Freaked out yet? Cesar (the excellent Luis Tosar) is only just getting started. Incapable of being happy, he latches onto the unsuspecting Clara, determined to bring her down to his level. He sneaks into her room while she’s sleeping (the literal translation of the title Mientras Duermes), performing all kinds of nasty nocturnal deeds. Then smiles all the brighter the next morning.
He’s not a nice man. But REC director Jaume Balagueró smiles along with him. Clara sleeps on her mattress, unaware of what’s under the bed. Jaume pans down to the floor. The camera stays there, forcing us to share our sorry anti-hero’s warped perspective.
Most have compared this unsettling, darkly comic slice of tension to Hitchcock. It’s perhaps closer to Polanski, but also recalls Pedro Almodóvar’s Talk to Her, itself a creepy tale of unconscious obsessions. From its witty choice of music to frantic sequences of hide and seek, Sleep Tight deftly walks its awkward line of suspense, admiring Cesar’s ability to avoid detection then shocking us with the extent of his sick practical jokes.
It could arguably have ended 20 minutes earlier, missing out one explicit demonstration, but extra time in Cesar’s company is nothing to complain about. In Balagueró and Tosar’s hands, he’s an engrossing, spine-chilling protagonist – and easily the creepiest on-screen janitor since Scrubs.
Un Jour Sang (Steven Pravong – 14 minutes)
This French vignette, showing as part of the shorts package, is one of the rare rapey entries that treats its subject well. We see a man and a woman getting dressed. He shaves. She selects underwear. He brushes his teeth. She puts on a blouse.
All mundane, everyday activities to watch. But that’s not what we’re hearing. Steven Pravong overlays his shots with speech: a nasty male interrogation of a female victim. As the noise of this torture escalates, so does the unease.
It’s a smart and, acoustically, graphic play upon the juxtaposition of the innocuous and the unpleasant; a neat trick undone by the final few minutes, in which Pravong makes the mistake of showing us the aftermath of the abuse. The only sound then was me sighing in disappointment.
A pleasingly mainstream part of FrightFest’s line-up was Sinister, a classic American horror movie. Haunted house, check. Freaky children, check. No rape here.
Ellison (Ethan Hawke) is a true crime writer, chasing after money and fame after his only major success 10 years ago. Moving his family into the house of a missing child, he starts to investigate the nasty murders of the people who used to live there. Hung from a tree in the backyard, their bodies were found the day after – with no sign of wee daughter Stephanie.

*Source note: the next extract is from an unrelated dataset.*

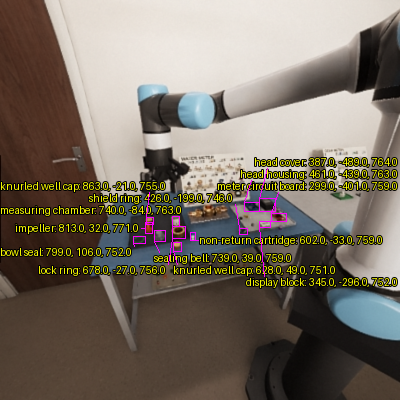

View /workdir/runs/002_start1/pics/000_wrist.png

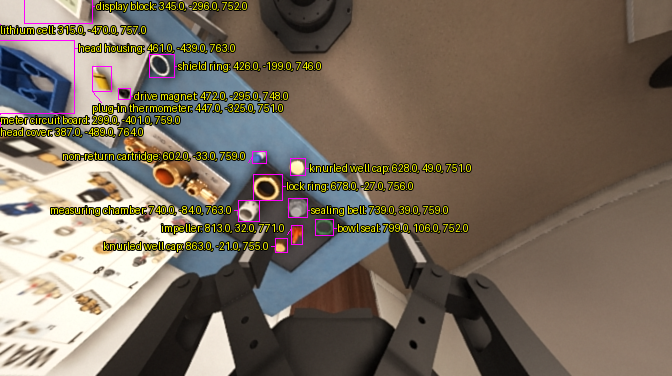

Within hours, he finds some old Super 8 film in the attic (don’t worry: not that kind of found footage). Needless to say, bad things start happening.
There are obvious problems with Sinister. Why the hell would anyone investigating a gruesome killing move their family into the crime scene? Why wouldn’t they leave straight away when bad things happen? Why wouldn’t he call the cops – or at least tell his wife?
Former film blogger C. Robert Cargill solves some of the issues, helped by director Scott Derrickson. Together, they deliver jumps that, although clichéd, are effective, jolting scares.
As the terrified lead, Hawke carries the fear brilliantly with that mopey charisma of his. It’s refreshing to have an unreliable narrator who’s male rather than female, especially one whose freaked out face is so believable.
The rest of family’s equally good, although the show is stolen by the local cop, who gets all the best (and funniest) lines. The music may be a bit strong and the supernatural elements familiar, but Sinister’s simple setup – a man watching scary movies – is enjoyably meta and all the more effective for it. Plus it gets bonus points for having a character called Deputy So & So.
Berberian Sound Studio
After going in one ear and never leaving, Berberian Sound Studio is still rattling around inside my brain with a wonderful echo. It’s out in cinemas this Friday: I’ll give you a proper reaction by then. (Spoiler: It’s very good.)